Monday, December 10, 2012

Rage is not the Only Emotion; Oct. 7 Prompt

Rage is not the Only Emotion
            When I think of emotional writing, Abraham Lincoln writing an angry letter then burning it in the fire comes to my mind. True story. Whenever Abraham Lincoln was angry with someone, he would write them a mean, angry letter; afterwards, he would toss it in his fireplace and burn it. While this is not a direct quote, he told a friend who had questioned his practice that it was better to write all his angry comments in a letter and burn it than it was to send it and cause contention between him and a friend.
            Anyway, I do not normally associate emotional writing with just anger or other negative emotional writing. Emotional writing can be writing while happy, enthusiastic, or playful.
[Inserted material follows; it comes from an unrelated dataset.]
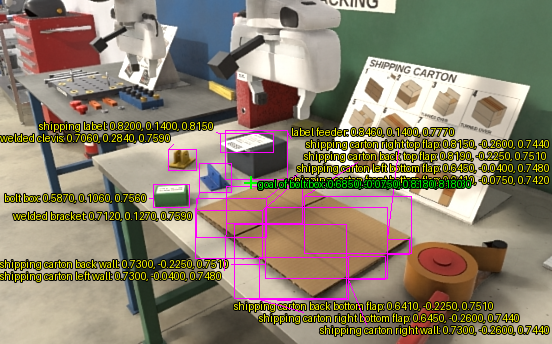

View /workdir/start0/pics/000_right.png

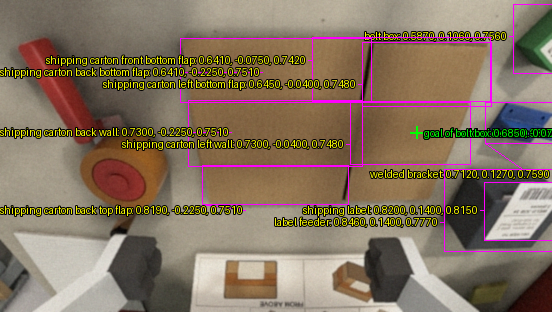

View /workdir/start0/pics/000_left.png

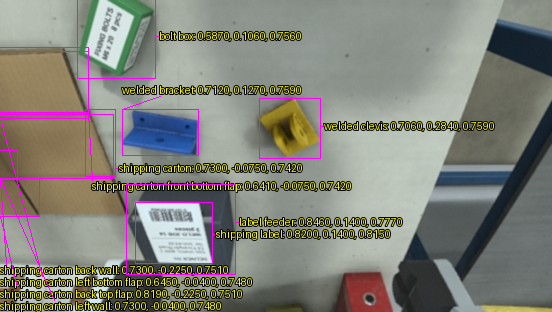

The following story comes from my classroom response about my experience with an emotional student.
            “Over the past few weeks of tutoring, I have had the opportunity to tutor a little more than a dozen students. Before our discussion in class regarding emotional students, I had been reflecting on whether I’ve tutored an emotional student or not. While I could not think of any for several minutes, it dawned on me that I had indeed tutored emotional students.
            Last week [first week of October], I tutored a young man who was writing a personal narrative for English 955. In his personal narrative, he explained how he used to party and drink nearly every weekend or more. However, his life changed when he found out that his girlfriend was pregnant. After that he decided to turn himself around and he stopped partying and started thinking about his future child’s life and how important he felt it was to be a good father.”
            While this student was not mad or angry with anyone or anything, he was nonetheless emotional. Fortunately for the both of us, his positive emotions helped him be more open to my suggestions about his essay. After all, one of the pitfalls I know I often fall into when writing in an emotionally compromised state of mind is consistent errors, particularly errors that are preventable if I was calm.
            Often times, I find that most of my own emotional writing is a result of my procrastination. Because of this procrastination, I frequently do not proofread my essays. As a result, my essays usually have some typos, repeats, and other problems that could have easily been avoided had I given myself the proper amount of time to write them.